He carried a red binder and was trailed by a retinue of aides. There were a lot of them because Bloomberg is the best-paying employer in politics. Above all else, he is a magnificent salesman, and one of his top selling points is this: You, too, can have a piece of me.
This pitch has already won him endorsements by the Republican and Independence parties, both of which he has scorned in recent years. Persuaded by the mayor’s high poll numbers and always tantalizing wealth, those parties quickly got over any hurt feelings. Did the mayor say two years ago that political parties “don’t stand for anything”? Did he shed his Republican registration as if he were scraping gum off his shoe? Well, what of it? That was then, and this is now.

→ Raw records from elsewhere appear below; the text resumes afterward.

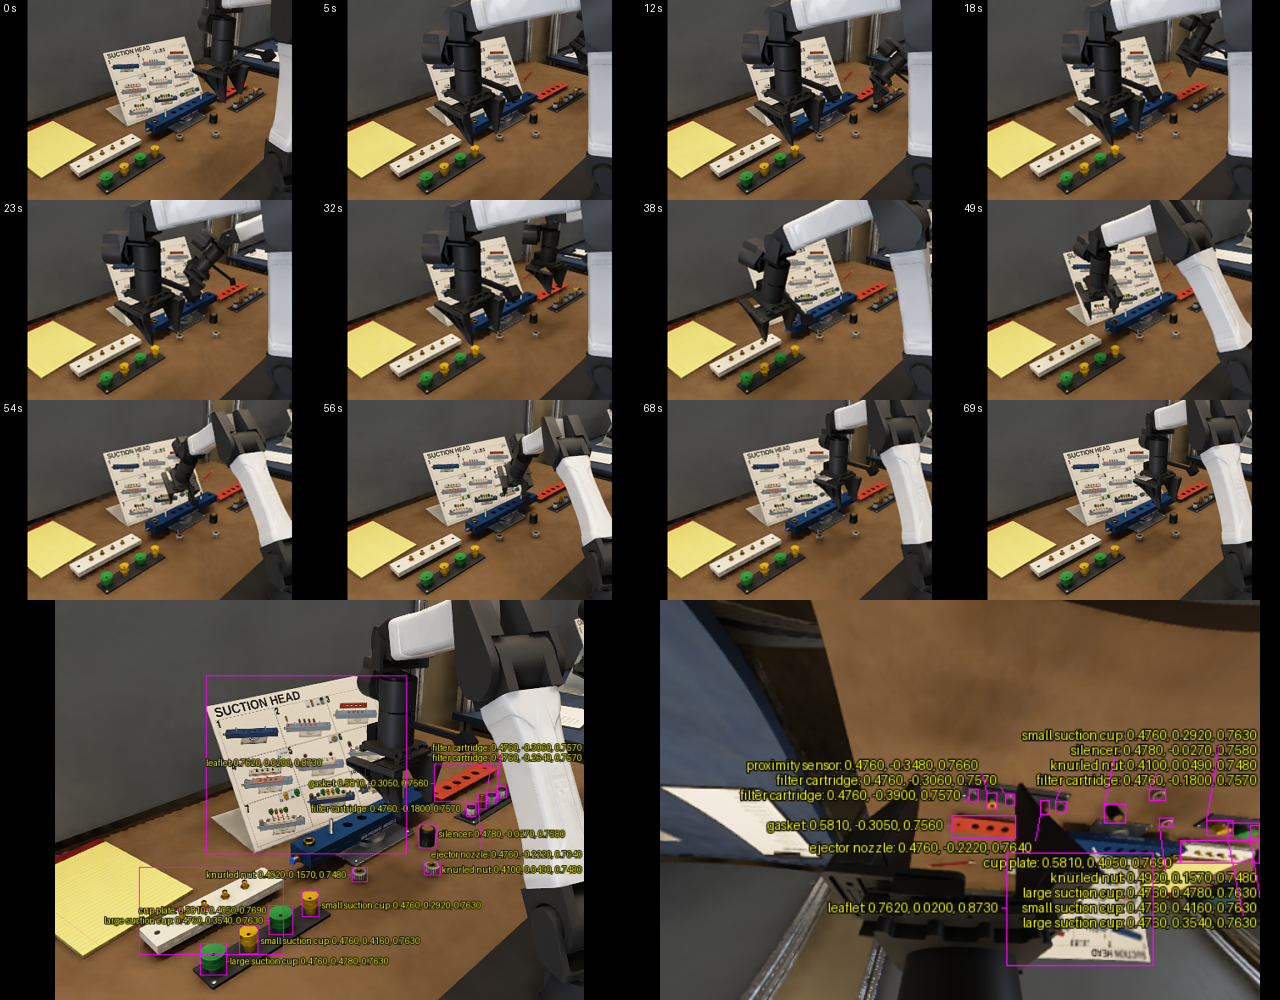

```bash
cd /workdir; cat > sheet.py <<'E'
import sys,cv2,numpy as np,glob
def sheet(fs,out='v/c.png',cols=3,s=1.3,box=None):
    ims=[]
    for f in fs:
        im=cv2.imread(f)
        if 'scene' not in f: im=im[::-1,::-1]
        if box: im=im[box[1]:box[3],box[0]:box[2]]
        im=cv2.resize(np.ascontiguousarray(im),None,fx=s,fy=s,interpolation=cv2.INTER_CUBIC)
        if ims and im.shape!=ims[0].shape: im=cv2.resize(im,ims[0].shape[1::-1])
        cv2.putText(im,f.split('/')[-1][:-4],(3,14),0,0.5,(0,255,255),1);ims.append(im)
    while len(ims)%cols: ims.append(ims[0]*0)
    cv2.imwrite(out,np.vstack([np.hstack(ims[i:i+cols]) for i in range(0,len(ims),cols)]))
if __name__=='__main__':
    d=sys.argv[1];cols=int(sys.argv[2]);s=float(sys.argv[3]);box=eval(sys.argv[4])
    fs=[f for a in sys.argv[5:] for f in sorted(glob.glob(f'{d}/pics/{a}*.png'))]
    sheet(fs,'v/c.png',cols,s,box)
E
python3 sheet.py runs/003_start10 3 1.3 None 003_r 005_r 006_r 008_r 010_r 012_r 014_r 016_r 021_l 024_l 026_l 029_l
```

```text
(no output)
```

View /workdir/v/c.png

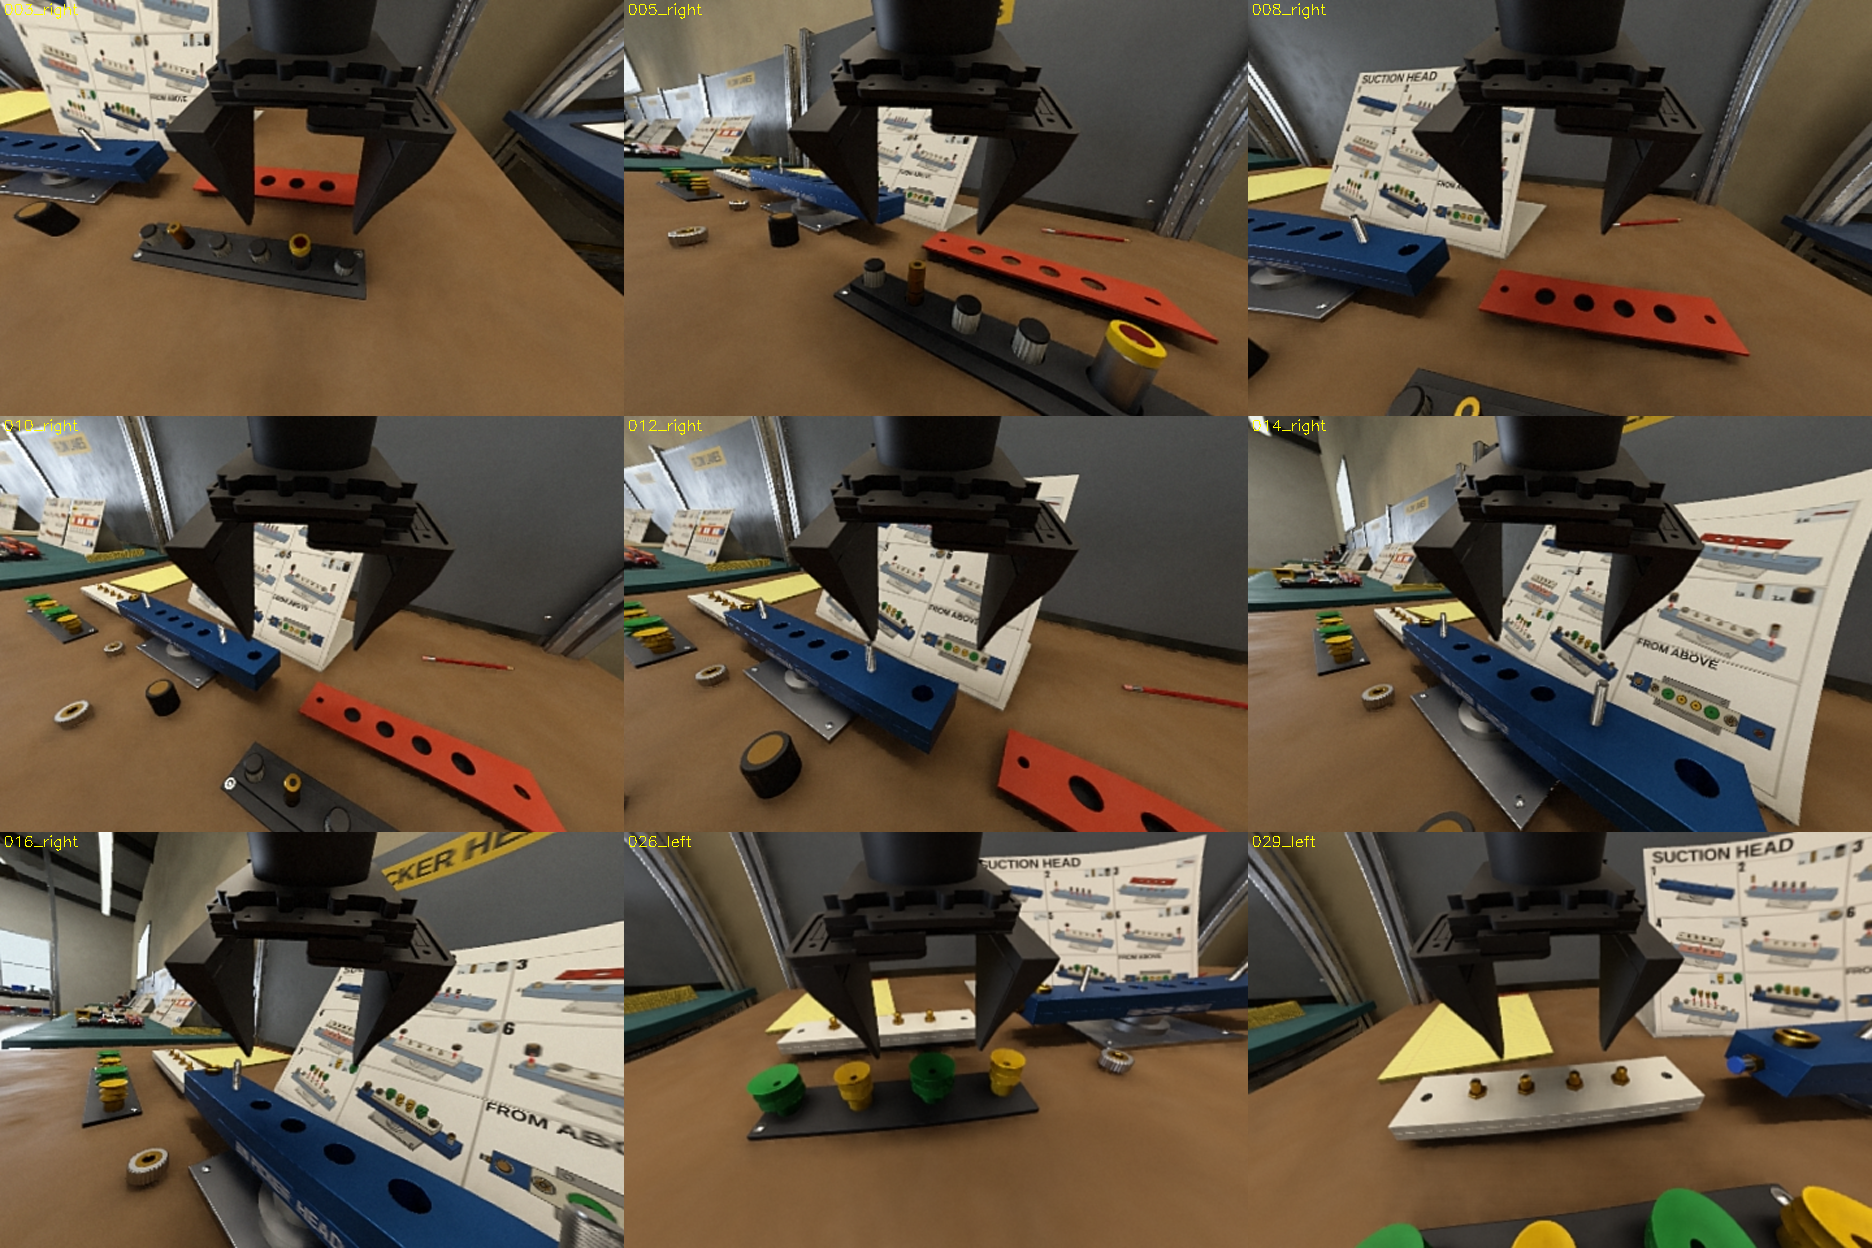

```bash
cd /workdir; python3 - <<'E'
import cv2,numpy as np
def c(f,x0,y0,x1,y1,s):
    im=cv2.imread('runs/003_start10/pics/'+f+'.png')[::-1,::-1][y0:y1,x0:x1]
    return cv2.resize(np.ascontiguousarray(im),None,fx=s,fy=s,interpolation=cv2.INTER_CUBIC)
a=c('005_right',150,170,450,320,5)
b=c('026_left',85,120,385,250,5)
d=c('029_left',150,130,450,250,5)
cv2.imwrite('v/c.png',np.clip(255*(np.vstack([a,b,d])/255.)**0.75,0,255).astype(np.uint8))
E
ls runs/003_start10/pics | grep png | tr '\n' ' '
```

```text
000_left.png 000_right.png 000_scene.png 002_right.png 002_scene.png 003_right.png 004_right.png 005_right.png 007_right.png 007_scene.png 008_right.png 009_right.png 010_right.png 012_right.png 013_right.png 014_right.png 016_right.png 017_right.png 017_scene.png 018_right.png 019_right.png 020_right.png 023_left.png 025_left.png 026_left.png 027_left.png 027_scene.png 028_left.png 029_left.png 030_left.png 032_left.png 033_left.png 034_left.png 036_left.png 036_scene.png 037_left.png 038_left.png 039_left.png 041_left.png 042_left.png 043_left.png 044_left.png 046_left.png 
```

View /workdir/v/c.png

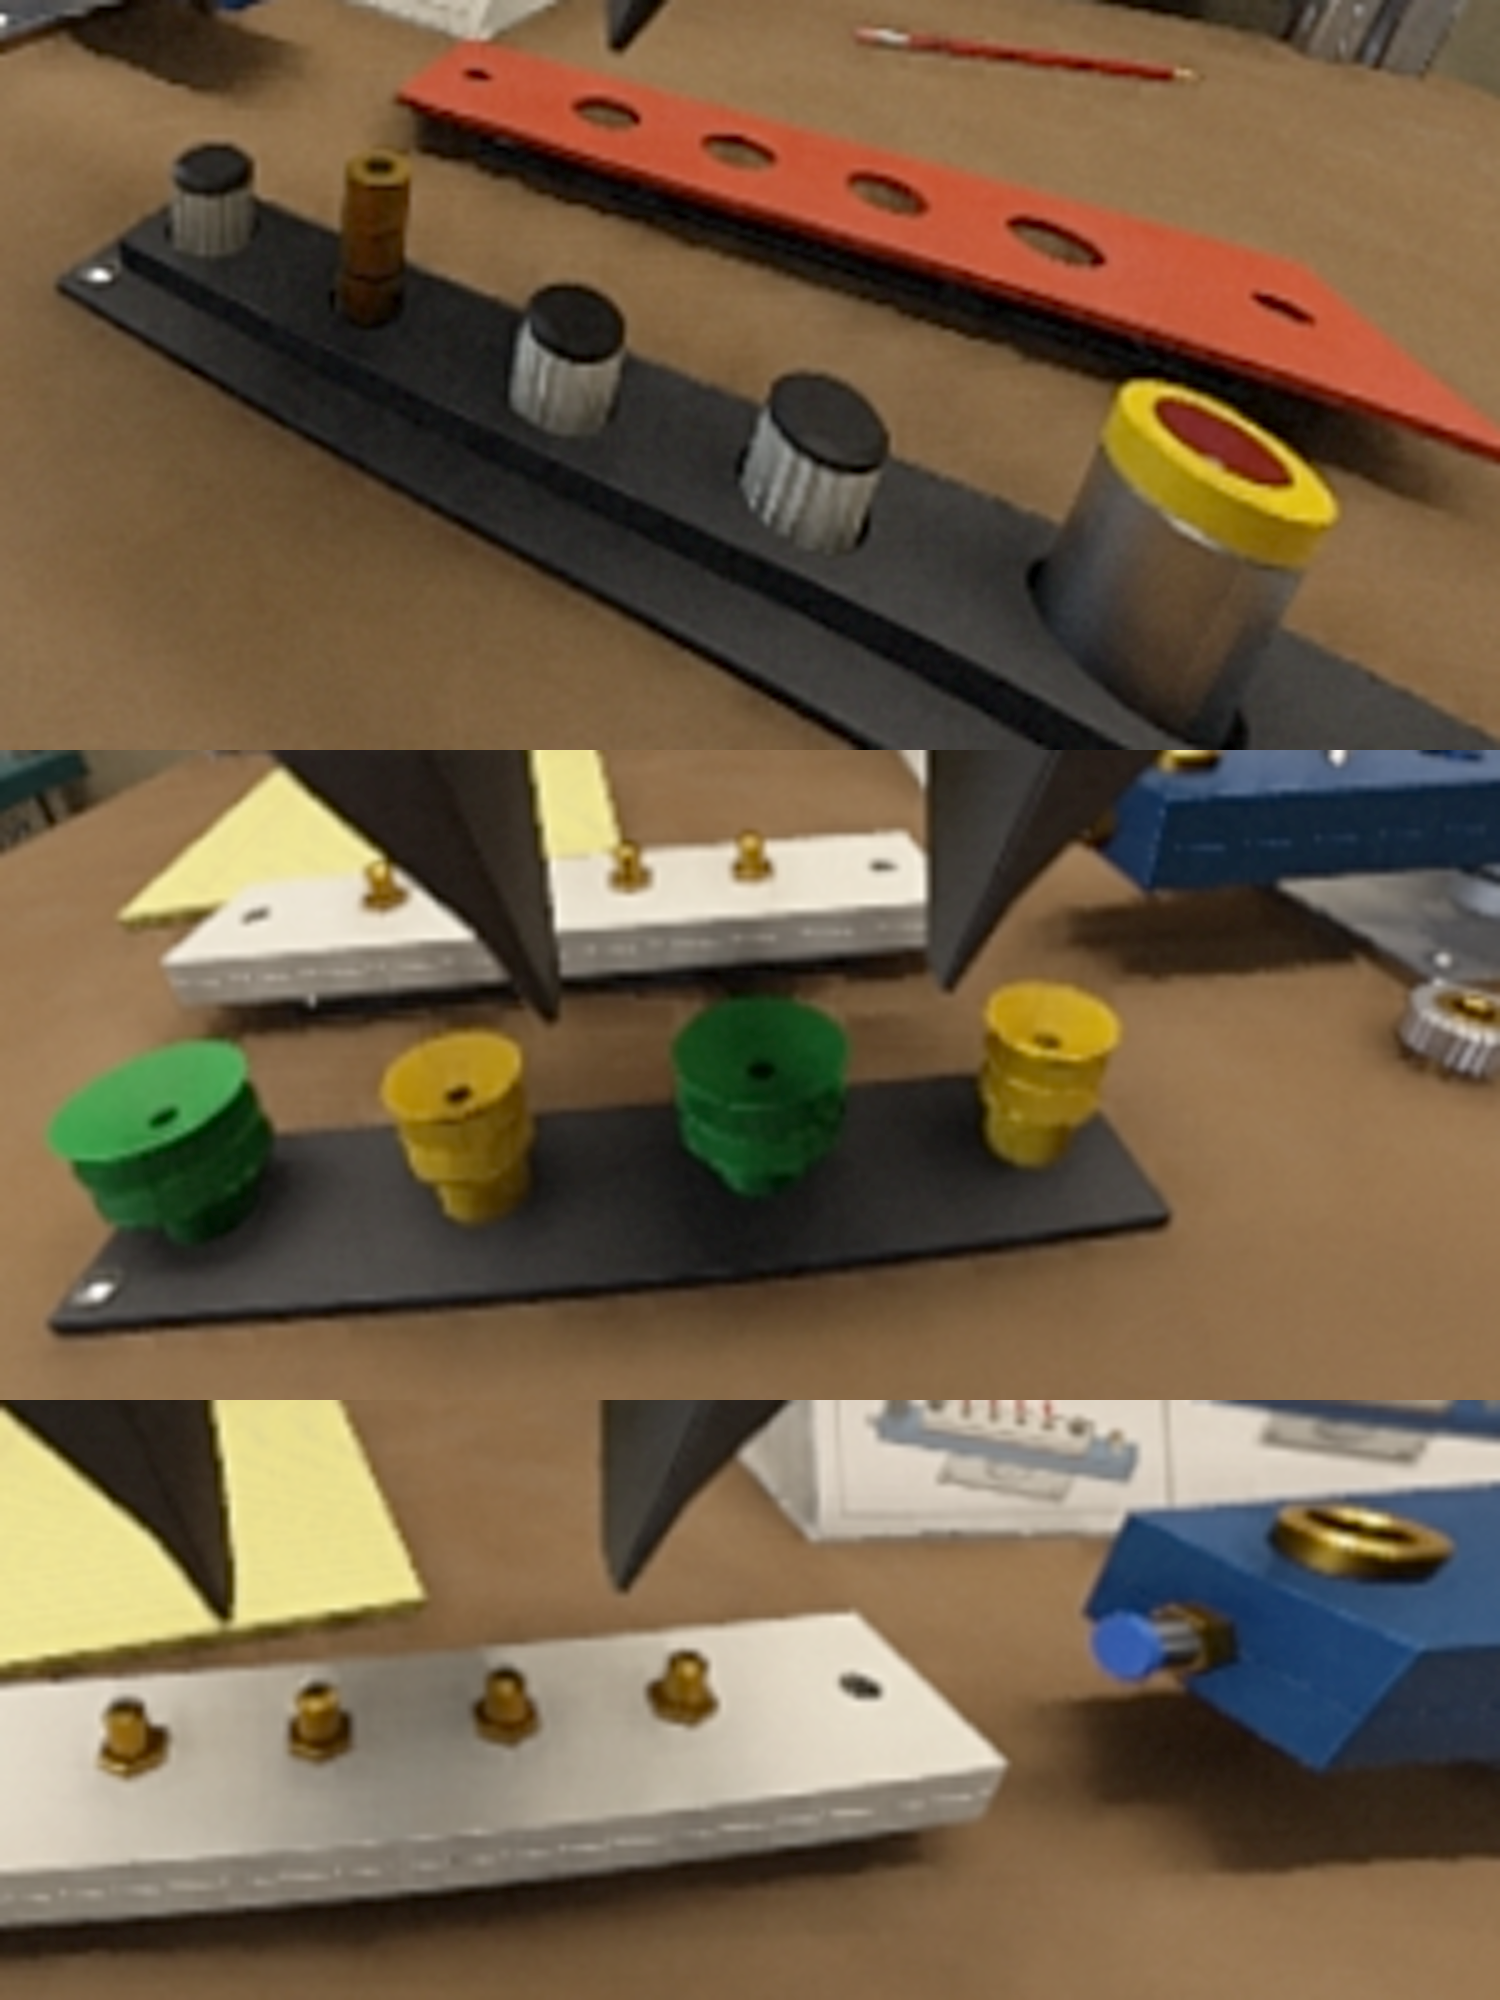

Now it’s the turn of the Working Families Party to face this mayor’s seductive charms, and even this high-minded organization is having a tough time of it. Party leaders insist that a Bloomberg endorsement is the longest of long shots. The real question, they say, is whether Bloomberg’s low-key rival, city comptroller William Thompson, can get the designation, or whether the little party’s mayoral ballot line will remain safely blank, just as it was in 2005 when the last Democratic candidate, Freddy Ferrer, faced off against the free-spending Bloomberg.
But the same officials—who got a taste of Bloomberg largesse last summer when four of his closest friends donated $60,000 to the party—refuse to rule out a possible Bloomberg nod. Others, with ties to some of the powerful unions that sit on the party’s decision-making committee, adamantly maintain that when Working Families chooses a candidate this Thursday, it will be none other than Michael R. Bloomberg.
If so, it will be a consumer fraud on par with Bernie Madoff’s investment earnings reports. Just 10 months ago, when the mayor decided he wanted to change the rules so that he could win the third term he is now seeking, no group stood taller in opposition than Working Families. The law was clear, the party maintained, confirmed by two separate public referendums.
“This is a power grab, plain and simple,” party director Dan Cantor thundered at a City Hall rally in October. “This is about the rules of the game and that, in our democracy, you don’t get to change them in the fourth quarter just because you want to keep playing.”
Inside the City Council, the fiercest resistance to the move came from the party’s closest allies: Bill De Blasio and Tish James, both of Brooklyn, held repeated press conferences and joined lawsuits against the mayor’s legislation. James is the only member of the Council to have won election on the Working Families line alone; DeBlasio is now its candidate for Public Advocate.
The party formed a coalition with good government groups equally appalled by the mayor’s heavy-handed maneuver. They dispatched organizers into the streets carrying a petition opposing his bill. They posted the mayor’s own comments on term limits, uttered just three years earlier, prominently atop their website: “I think it would be an absolute disgrace to go around the public will.”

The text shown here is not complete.